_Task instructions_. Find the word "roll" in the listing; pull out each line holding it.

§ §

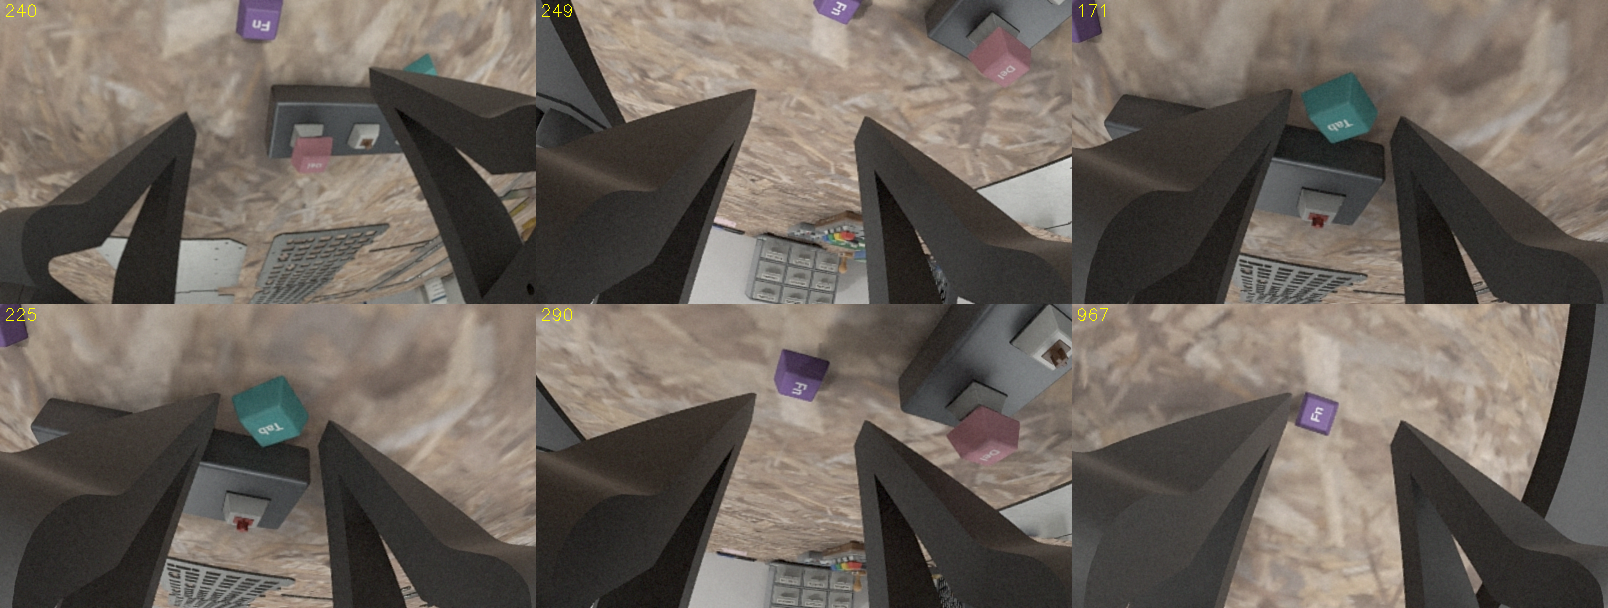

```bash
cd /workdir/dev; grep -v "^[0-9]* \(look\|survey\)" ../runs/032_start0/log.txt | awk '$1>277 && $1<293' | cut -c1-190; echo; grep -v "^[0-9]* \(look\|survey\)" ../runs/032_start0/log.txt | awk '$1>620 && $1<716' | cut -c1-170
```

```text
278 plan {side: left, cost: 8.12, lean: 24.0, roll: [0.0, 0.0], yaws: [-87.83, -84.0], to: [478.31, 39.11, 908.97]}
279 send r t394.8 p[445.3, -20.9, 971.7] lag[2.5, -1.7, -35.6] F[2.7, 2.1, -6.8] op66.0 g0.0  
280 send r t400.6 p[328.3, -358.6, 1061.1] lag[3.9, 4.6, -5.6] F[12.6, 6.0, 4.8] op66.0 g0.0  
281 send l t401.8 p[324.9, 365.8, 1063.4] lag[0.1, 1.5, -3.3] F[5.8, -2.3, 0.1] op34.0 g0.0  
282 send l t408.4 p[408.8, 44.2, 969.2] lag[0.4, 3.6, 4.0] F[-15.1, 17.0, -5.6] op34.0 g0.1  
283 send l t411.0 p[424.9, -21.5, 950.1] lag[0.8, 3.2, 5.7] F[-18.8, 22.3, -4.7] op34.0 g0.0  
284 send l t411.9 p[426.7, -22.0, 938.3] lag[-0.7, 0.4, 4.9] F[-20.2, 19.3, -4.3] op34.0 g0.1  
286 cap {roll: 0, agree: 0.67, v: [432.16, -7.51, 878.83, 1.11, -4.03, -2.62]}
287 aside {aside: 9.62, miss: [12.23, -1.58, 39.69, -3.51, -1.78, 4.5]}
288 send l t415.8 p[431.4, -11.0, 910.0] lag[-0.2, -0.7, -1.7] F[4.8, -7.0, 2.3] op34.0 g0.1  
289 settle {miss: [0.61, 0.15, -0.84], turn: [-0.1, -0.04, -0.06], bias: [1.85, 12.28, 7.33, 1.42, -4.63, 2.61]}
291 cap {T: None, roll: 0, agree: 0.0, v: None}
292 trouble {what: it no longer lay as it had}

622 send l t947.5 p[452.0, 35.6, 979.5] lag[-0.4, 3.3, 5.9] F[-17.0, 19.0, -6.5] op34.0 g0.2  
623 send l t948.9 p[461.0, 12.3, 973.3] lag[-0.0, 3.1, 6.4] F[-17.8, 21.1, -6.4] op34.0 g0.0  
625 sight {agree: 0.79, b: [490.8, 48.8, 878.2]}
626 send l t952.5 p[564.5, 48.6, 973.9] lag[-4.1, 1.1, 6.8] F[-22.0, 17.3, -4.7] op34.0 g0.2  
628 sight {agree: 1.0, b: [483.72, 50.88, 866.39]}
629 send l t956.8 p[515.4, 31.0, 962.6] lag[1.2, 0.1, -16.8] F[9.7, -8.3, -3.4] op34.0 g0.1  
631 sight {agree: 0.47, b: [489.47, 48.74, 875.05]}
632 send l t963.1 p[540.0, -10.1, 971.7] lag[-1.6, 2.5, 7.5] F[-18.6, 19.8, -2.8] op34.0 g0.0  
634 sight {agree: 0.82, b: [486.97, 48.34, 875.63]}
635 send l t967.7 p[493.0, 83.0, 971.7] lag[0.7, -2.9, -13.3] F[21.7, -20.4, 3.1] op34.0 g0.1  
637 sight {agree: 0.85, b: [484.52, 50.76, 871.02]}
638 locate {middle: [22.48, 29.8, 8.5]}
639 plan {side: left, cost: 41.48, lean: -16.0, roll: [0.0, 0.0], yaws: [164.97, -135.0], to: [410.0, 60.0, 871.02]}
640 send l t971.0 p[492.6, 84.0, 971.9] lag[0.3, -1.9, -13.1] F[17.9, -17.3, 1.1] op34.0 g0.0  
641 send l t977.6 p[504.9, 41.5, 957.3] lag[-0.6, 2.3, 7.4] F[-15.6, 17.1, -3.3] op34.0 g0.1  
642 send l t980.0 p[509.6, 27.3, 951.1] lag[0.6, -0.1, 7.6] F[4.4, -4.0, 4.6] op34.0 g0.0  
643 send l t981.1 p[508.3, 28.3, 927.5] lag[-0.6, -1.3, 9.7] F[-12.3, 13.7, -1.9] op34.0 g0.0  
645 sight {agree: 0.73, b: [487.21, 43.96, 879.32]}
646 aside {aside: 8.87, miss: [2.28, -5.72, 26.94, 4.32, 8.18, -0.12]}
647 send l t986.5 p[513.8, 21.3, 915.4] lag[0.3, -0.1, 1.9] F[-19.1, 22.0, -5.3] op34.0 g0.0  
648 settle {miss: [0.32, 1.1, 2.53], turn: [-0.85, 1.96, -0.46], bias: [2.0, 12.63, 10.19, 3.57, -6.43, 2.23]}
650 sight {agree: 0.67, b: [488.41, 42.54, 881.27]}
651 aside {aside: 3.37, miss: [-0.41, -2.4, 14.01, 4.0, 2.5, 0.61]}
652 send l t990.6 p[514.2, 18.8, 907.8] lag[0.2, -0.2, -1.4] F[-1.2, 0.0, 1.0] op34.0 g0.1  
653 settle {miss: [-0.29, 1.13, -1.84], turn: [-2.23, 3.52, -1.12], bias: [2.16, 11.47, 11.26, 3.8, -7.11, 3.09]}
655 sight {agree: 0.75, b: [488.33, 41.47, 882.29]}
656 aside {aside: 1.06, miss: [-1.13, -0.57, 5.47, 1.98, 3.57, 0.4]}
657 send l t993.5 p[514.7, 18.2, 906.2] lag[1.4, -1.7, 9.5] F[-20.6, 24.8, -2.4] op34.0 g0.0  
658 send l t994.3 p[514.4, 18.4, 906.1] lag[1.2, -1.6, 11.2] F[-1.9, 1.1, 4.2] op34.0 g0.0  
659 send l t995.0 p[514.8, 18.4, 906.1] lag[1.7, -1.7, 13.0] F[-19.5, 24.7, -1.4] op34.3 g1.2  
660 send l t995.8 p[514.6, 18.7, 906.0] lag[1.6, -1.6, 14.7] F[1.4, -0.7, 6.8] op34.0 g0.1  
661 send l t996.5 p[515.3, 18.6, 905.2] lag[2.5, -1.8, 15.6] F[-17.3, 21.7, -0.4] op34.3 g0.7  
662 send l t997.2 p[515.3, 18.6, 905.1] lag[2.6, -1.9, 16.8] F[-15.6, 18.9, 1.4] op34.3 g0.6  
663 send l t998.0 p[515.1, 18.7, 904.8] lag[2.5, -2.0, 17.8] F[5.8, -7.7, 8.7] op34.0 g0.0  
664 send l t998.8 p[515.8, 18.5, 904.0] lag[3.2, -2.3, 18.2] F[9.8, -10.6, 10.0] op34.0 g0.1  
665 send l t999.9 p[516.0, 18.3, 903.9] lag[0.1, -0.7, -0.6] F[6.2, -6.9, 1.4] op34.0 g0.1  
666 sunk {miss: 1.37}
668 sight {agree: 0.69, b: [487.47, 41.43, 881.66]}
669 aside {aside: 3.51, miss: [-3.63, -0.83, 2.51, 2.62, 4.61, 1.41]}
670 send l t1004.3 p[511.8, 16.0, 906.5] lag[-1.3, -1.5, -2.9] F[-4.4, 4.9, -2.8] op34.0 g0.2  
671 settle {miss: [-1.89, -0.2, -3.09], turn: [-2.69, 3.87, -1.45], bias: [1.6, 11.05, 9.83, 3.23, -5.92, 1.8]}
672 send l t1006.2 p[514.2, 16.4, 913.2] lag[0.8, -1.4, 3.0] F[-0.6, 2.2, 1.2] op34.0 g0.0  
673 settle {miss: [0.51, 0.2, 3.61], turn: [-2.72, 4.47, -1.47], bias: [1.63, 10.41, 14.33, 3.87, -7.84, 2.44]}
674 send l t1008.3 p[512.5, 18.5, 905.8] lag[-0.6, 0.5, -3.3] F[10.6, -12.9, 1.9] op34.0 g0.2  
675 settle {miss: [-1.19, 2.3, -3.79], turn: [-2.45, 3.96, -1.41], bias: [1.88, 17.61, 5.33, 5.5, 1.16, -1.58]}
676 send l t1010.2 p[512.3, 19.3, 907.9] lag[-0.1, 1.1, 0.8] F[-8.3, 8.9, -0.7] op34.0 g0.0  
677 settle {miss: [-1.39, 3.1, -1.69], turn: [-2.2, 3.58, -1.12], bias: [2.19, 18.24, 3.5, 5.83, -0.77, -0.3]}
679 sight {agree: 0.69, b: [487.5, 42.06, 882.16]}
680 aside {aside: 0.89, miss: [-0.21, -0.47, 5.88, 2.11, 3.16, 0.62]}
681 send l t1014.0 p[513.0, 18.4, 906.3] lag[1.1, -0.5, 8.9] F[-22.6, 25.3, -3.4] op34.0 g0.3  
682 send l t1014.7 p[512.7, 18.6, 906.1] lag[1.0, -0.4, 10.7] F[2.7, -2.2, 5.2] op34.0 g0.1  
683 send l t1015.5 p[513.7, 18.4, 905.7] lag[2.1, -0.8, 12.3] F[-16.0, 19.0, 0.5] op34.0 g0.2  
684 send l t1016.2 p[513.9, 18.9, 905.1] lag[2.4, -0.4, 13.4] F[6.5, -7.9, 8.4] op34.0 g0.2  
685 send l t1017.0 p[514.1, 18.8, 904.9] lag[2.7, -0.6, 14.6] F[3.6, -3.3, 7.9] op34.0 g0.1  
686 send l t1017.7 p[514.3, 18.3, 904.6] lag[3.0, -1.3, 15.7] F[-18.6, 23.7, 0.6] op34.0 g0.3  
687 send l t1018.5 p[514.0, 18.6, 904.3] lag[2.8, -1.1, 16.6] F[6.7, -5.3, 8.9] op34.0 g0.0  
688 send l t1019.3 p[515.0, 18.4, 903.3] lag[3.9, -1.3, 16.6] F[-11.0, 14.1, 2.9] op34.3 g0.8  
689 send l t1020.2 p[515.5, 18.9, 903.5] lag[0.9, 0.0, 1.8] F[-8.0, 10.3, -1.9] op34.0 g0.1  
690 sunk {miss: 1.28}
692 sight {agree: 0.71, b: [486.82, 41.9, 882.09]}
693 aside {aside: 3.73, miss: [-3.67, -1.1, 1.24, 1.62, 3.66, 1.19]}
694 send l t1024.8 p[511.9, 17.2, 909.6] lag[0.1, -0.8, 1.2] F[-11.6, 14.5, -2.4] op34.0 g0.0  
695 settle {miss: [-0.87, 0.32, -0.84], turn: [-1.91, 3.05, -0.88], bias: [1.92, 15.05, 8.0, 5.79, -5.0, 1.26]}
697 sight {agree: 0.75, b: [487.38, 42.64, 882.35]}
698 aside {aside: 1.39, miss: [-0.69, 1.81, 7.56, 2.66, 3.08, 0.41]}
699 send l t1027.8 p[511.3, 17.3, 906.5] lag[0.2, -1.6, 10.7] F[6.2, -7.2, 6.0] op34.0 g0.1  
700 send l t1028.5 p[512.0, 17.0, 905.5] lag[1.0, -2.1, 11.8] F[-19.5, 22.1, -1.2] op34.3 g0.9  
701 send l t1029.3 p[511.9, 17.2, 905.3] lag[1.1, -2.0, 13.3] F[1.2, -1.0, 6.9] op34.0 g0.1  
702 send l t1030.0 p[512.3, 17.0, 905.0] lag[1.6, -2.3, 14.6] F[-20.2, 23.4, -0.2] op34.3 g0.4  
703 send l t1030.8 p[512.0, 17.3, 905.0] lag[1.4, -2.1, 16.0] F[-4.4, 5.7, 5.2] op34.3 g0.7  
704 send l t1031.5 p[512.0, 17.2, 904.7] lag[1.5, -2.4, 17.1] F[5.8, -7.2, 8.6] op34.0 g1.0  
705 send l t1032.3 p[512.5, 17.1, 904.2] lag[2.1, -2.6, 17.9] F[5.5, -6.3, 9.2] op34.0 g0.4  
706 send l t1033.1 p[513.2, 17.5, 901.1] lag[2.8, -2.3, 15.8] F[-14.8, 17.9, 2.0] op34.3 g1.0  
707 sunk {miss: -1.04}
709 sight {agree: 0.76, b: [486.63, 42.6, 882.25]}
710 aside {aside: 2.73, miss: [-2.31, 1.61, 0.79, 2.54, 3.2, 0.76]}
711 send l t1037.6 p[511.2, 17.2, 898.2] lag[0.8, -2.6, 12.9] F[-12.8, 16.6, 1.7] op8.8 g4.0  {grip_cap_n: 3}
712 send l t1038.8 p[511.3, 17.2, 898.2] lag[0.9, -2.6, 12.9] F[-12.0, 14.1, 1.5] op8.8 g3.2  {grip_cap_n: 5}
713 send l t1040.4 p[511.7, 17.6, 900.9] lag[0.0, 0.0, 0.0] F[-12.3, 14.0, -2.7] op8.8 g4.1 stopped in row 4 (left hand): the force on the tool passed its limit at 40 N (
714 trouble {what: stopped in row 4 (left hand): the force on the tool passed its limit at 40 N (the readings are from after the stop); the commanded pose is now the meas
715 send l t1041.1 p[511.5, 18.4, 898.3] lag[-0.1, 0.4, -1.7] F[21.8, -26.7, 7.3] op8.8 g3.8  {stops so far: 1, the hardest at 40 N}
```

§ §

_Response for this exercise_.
278 plan {side: left, cost: 8.12, lean: 24.0, roll: [0.0, 0.0], yaws: [-87.83, -84.0], to: [478.31, 39.11, 908.97]}
286 cap {roll: 0, agree: 0.67, v: [432.16, -7.51, 878.83, 1.11, -4.03, -2.62]}
291 cap {T: None, roll: 0, agree: 0.0, v: None}
639 plan {side: left, cost: 41.48, lean: -16.0, roll: [0.0, 0.0], yaws: [164.97, -135.0], to: [410.0, 60.0, 871.02]}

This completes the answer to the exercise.